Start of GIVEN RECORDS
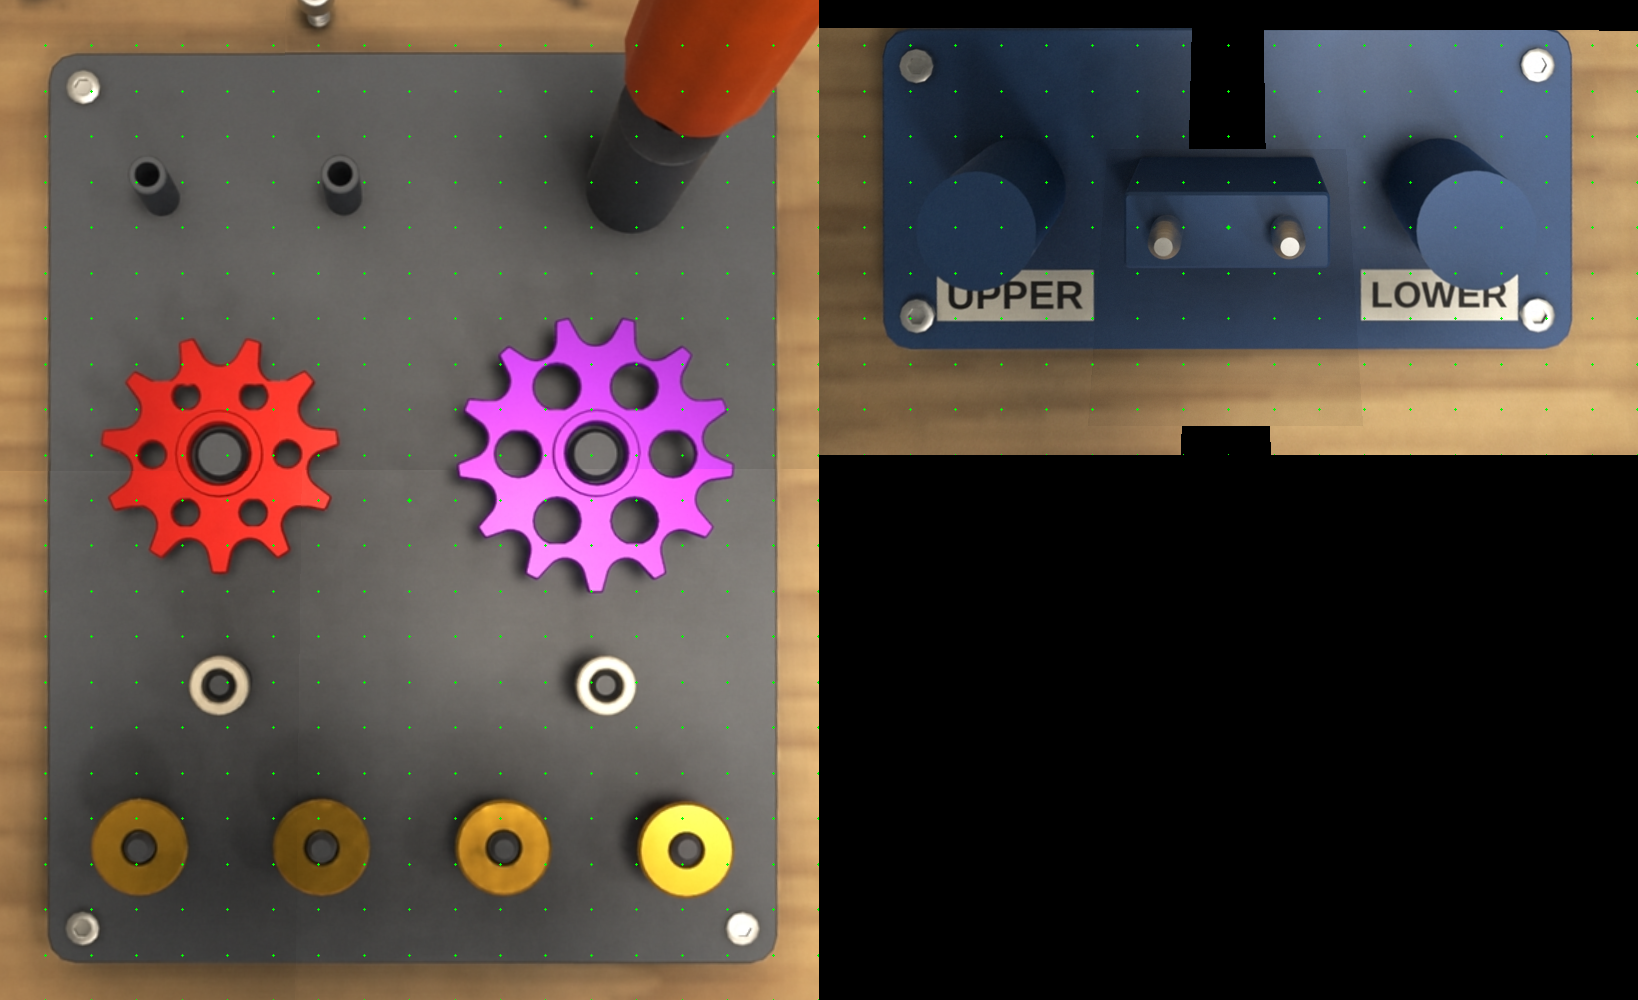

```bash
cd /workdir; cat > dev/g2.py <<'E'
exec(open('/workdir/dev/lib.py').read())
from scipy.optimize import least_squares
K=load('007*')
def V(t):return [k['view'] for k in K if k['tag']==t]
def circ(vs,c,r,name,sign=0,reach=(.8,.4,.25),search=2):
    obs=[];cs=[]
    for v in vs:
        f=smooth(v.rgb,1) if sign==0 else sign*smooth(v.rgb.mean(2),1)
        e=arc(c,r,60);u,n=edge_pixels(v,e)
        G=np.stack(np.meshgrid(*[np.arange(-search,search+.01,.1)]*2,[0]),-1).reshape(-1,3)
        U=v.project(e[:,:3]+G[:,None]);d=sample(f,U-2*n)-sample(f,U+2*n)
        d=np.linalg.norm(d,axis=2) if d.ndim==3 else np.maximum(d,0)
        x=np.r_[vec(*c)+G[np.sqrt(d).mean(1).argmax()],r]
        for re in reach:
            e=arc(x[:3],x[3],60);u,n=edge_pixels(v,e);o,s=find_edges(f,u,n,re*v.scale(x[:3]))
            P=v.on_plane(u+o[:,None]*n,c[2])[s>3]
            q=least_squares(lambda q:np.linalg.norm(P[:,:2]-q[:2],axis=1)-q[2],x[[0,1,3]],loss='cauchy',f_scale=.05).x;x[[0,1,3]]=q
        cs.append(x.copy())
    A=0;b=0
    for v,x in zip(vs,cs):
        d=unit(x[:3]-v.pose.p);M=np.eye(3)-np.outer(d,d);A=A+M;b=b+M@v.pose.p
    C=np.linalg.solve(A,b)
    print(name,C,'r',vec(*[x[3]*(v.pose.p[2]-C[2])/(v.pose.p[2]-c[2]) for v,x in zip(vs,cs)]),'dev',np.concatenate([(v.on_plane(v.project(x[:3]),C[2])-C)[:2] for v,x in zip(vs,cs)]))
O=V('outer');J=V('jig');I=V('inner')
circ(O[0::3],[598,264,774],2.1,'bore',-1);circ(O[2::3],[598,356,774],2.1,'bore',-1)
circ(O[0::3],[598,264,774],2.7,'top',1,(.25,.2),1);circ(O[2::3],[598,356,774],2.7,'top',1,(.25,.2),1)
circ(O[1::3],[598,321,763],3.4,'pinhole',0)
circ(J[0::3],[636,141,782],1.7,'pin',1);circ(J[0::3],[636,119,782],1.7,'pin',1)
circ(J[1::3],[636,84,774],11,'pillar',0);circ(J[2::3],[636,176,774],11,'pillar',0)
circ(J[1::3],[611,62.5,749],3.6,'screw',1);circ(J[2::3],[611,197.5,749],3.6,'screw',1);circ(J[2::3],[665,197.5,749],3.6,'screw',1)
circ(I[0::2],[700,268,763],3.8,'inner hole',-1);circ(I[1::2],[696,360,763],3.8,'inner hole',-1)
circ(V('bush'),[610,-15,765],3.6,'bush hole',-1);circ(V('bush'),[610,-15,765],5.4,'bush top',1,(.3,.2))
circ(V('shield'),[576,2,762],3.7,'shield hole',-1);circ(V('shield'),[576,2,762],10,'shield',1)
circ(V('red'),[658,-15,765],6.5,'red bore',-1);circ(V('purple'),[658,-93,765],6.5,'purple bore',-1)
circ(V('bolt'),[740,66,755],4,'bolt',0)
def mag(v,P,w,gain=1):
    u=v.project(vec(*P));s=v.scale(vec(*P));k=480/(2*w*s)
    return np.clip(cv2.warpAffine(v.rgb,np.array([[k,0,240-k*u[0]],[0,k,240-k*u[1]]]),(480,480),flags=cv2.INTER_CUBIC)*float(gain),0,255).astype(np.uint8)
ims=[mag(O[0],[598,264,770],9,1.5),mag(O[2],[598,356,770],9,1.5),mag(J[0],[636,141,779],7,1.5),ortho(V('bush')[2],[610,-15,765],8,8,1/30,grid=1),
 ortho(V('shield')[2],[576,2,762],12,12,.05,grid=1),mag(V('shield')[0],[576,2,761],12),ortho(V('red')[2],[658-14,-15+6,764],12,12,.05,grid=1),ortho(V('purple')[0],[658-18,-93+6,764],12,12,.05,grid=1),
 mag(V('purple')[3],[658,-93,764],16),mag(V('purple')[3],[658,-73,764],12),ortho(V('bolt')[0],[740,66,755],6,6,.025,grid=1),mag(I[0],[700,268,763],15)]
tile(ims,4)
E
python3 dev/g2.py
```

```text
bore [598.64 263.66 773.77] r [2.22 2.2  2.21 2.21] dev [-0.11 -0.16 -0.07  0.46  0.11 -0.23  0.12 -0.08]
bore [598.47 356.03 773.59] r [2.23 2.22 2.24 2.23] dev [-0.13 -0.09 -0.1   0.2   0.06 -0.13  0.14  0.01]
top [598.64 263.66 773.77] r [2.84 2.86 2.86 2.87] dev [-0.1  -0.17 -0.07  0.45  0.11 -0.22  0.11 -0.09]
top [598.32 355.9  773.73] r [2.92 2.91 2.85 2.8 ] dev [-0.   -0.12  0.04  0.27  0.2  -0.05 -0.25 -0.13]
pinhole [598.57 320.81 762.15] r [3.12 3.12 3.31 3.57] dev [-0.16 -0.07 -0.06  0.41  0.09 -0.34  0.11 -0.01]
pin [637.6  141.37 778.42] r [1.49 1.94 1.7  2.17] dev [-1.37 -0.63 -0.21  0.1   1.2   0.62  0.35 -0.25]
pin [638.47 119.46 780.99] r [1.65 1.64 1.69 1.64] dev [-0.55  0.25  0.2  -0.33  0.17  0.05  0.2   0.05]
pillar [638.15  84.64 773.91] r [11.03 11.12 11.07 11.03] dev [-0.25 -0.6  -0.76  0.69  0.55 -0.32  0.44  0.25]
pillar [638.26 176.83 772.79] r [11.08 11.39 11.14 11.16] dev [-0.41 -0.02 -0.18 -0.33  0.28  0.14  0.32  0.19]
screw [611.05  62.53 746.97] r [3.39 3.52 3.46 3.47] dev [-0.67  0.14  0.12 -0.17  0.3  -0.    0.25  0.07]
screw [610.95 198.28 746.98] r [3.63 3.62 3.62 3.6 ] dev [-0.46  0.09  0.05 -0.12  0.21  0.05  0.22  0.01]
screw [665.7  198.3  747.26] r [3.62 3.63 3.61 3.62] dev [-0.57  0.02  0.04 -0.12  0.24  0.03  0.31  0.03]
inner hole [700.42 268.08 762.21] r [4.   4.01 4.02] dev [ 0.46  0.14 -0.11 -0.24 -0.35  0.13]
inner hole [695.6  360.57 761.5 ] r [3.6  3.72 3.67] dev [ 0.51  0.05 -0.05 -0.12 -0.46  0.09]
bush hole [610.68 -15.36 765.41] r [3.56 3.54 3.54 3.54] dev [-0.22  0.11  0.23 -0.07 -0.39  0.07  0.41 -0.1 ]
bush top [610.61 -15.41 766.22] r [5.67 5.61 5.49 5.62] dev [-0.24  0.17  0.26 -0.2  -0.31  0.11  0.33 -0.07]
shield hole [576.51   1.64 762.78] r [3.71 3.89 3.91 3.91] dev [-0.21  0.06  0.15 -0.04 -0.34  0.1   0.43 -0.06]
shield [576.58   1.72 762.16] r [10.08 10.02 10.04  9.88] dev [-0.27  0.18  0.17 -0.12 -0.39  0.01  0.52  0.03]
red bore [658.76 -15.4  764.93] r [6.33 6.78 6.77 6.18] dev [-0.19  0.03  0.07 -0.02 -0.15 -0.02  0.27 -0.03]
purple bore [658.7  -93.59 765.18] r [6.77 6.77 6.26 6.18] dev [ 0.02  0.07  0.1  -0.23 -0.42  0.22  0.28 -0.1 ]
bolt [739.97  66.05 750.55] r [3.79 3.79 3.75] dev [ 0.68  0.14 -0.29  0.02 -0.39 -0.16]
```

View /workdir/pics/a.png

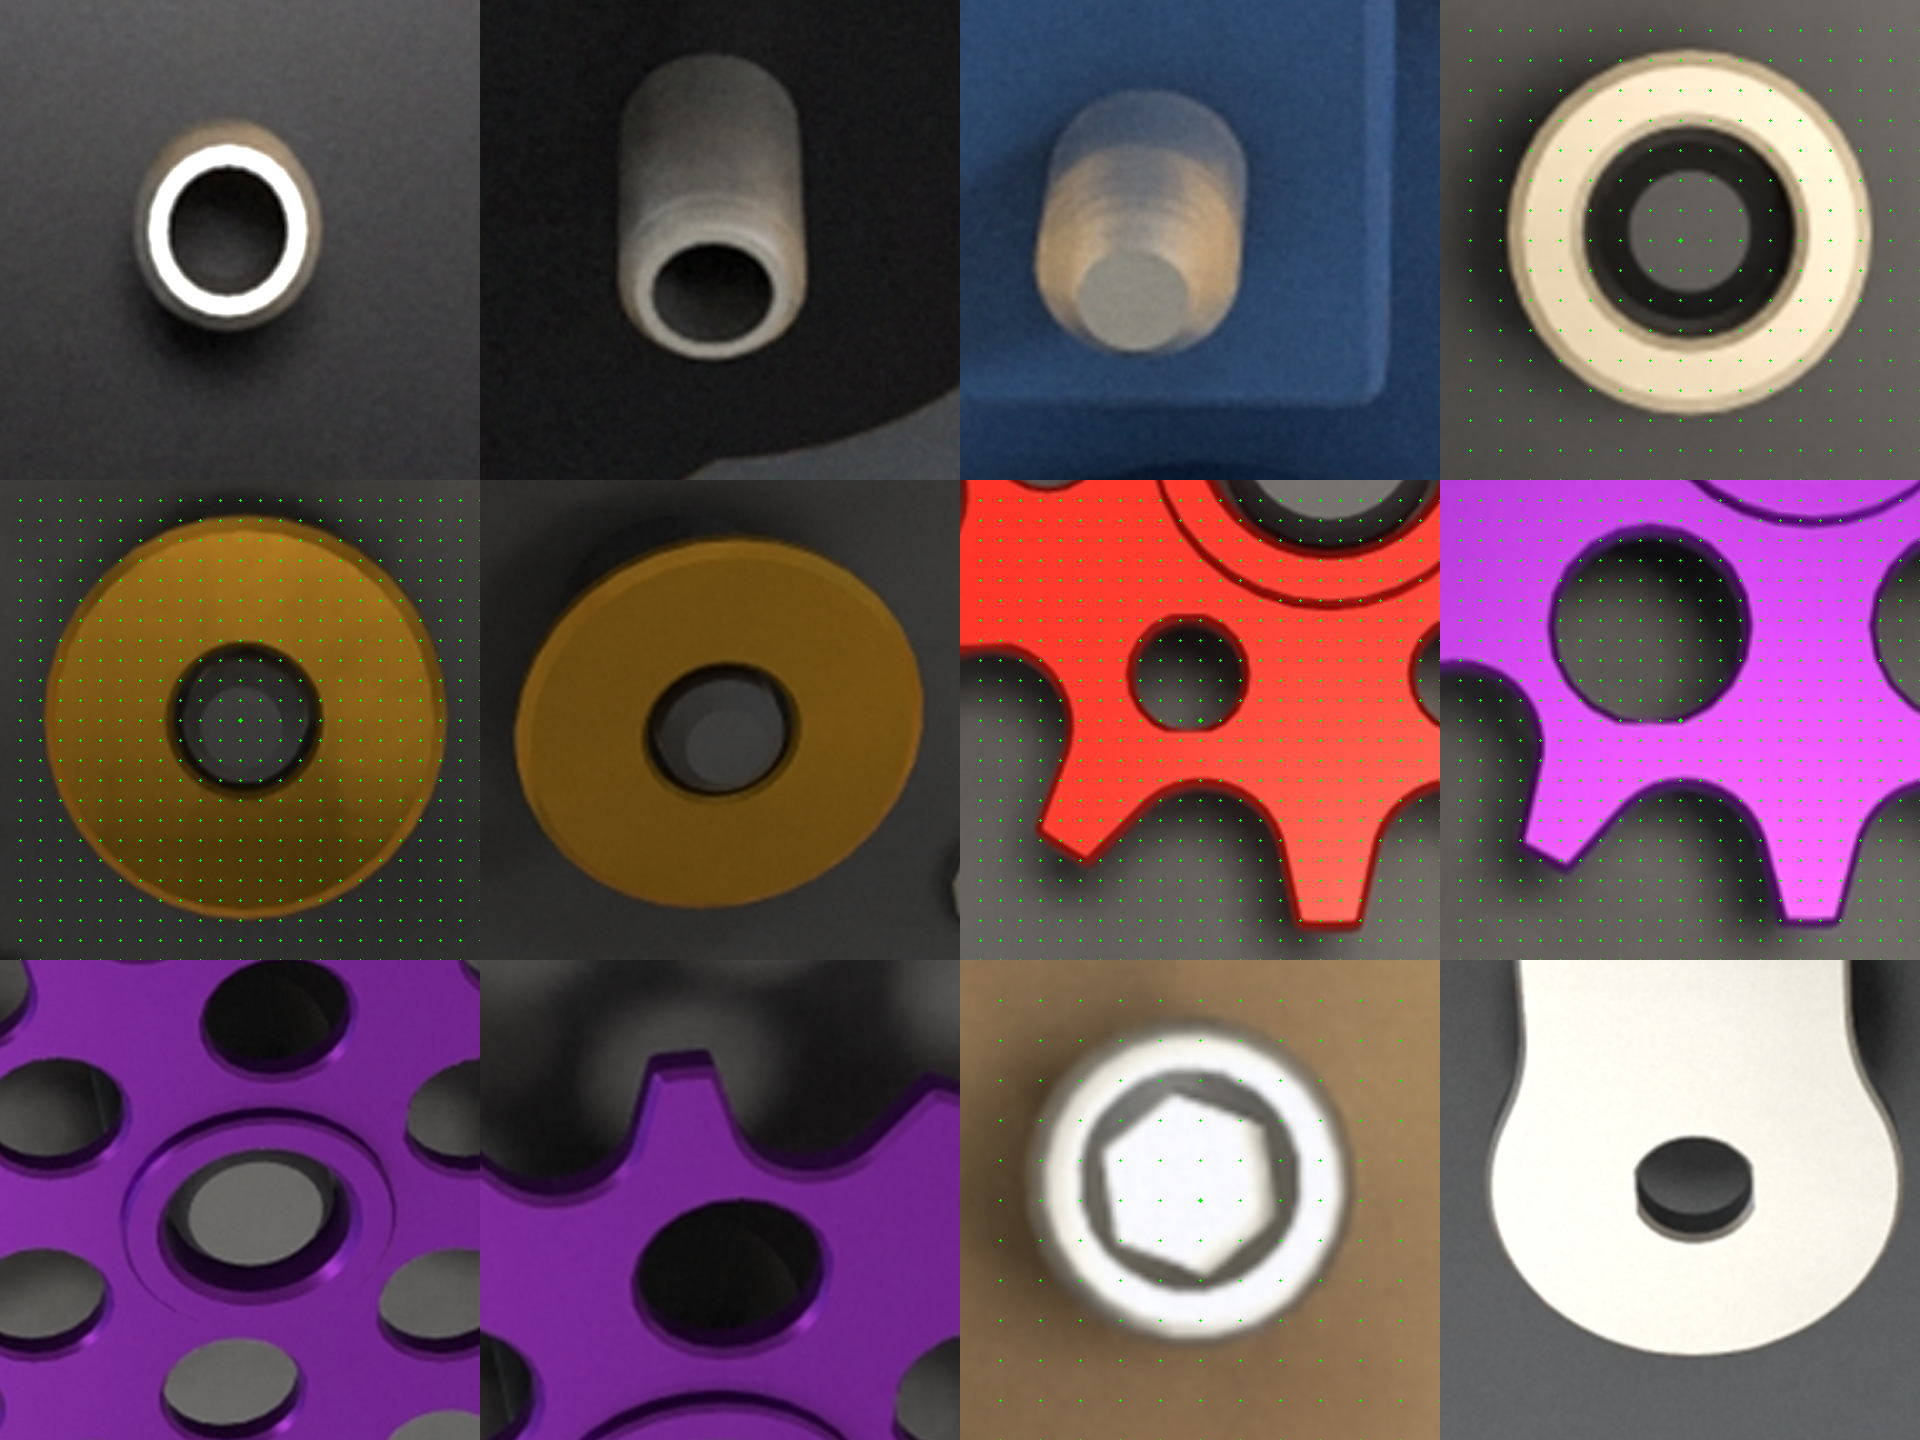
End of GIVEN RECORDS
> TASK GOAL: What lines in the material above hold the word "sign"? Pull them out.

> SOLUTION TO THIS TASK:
def circ(vs,c,r,name,sign=0,reach=(.8,.4,.25),search=2):
        f=smooth(v.rgb,1) if sign==0 else sign*smooth(v.rgb.mean(2),1)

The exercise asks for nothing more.